Family teams with family when it comes to solute binding proteins and their ligands

Particular families of Solute Binding Proteins recognise certain families of ligands, a finding that could help narrow down the search for the ligand that matches an uncharacterised SBP.

That in turn will make it easier to pinpoint valuable SBP-ligand pairings that can be used for biotechnological exploitations, such as enzyme evolution or biosensor construction.

The discovery was made by researchers from the Estación Experimental del Zaidín in Granada, Spain, whose paper ‘Sensing preferences for prokaryotic solute binding protein families ’, was recently accepted by Microbial Biotechnology, an Applied Microbiology International publication.

Corresponding author Professor Tino Krell said they had found that the type of ligands recognized by Solute Binding Proteins (SBPs) is reflected in overall protein sequence similarities and have defined ligand profiles for many different SBP protein families.

Physiological importance

“Solute binding proteins are very abundant in microorganisms and are of central physiological relevance.
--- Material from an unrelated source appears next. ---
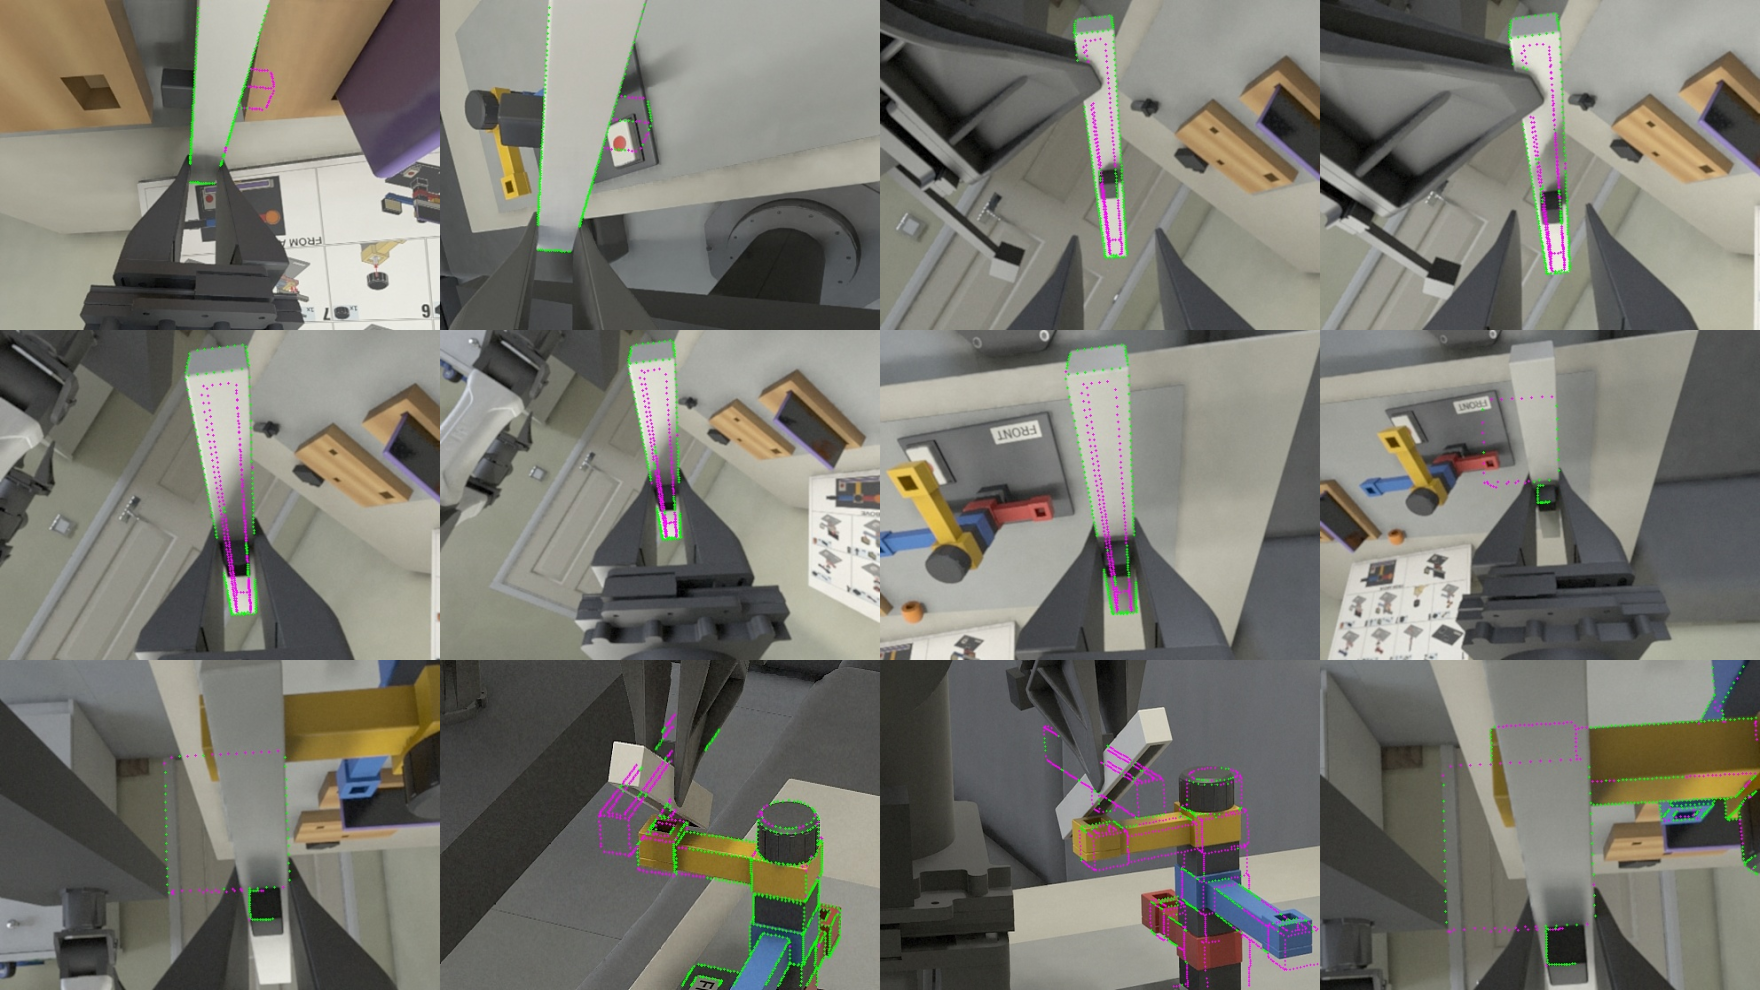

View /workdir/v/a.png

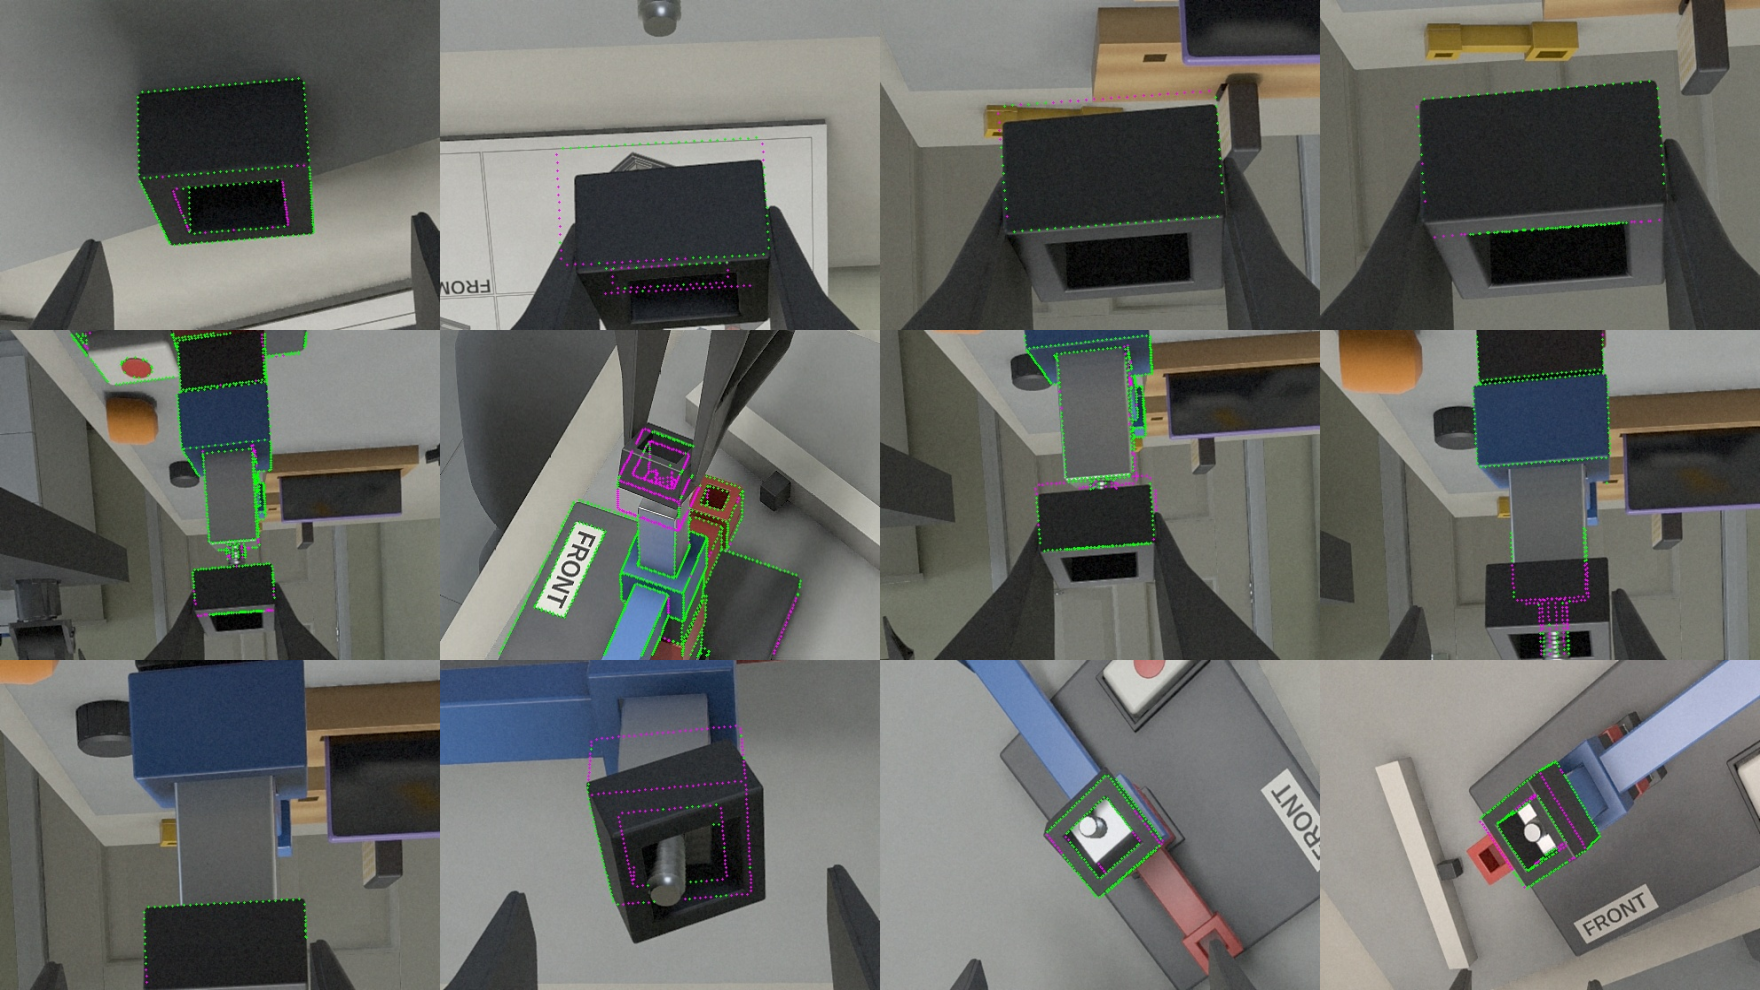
SBPs present different solutes to transmembrane transporters to initiate compound uptake, activate different transmembrane signal transduction receptors and possess a number of additional, yet poorly understood functions,” he explained.

“SBPs are also of biotechnological relevance since they can serve as precursors for enzyme evolution and are used for biosensor construction. The action of SBPs is basically linked with any physiological feature of microorganisms, including mechanisms resulting in bacterial virulence.

“SBPs form a superfamily composed of at least 33 individual protein families (according to the Pfam database that uses sequence similarity as a means to classify proteins). The type of ligands recognized by SBPs is almost unlimited and includes for example amino- and organic acids, peptides, sugars, polyamines, quaternary amines, purines, metal ions, oxoanions, vitamins, quorum sensing signals and different siderophores.

“We wanted to find out whether the type of ligand recognized is reflected in overall SBP sequence similarity, or, in other words, whether members of a given SBP family bind specifically members of a given ligand family.”

Scouring the library

The team started by manually inspecting the totality of the three dimensional structures of SBPs deposited in the protein data bank and retrieved the ligands bound. Proteins were then classified according to their Pfam family and annotated with the corresponding ligand.

“This analysis showed that most SBP families recognized ligands that belong to a given ligand family. For example, we identified three families that each bound preferentially amino acids or sugars,” Professor Krell said.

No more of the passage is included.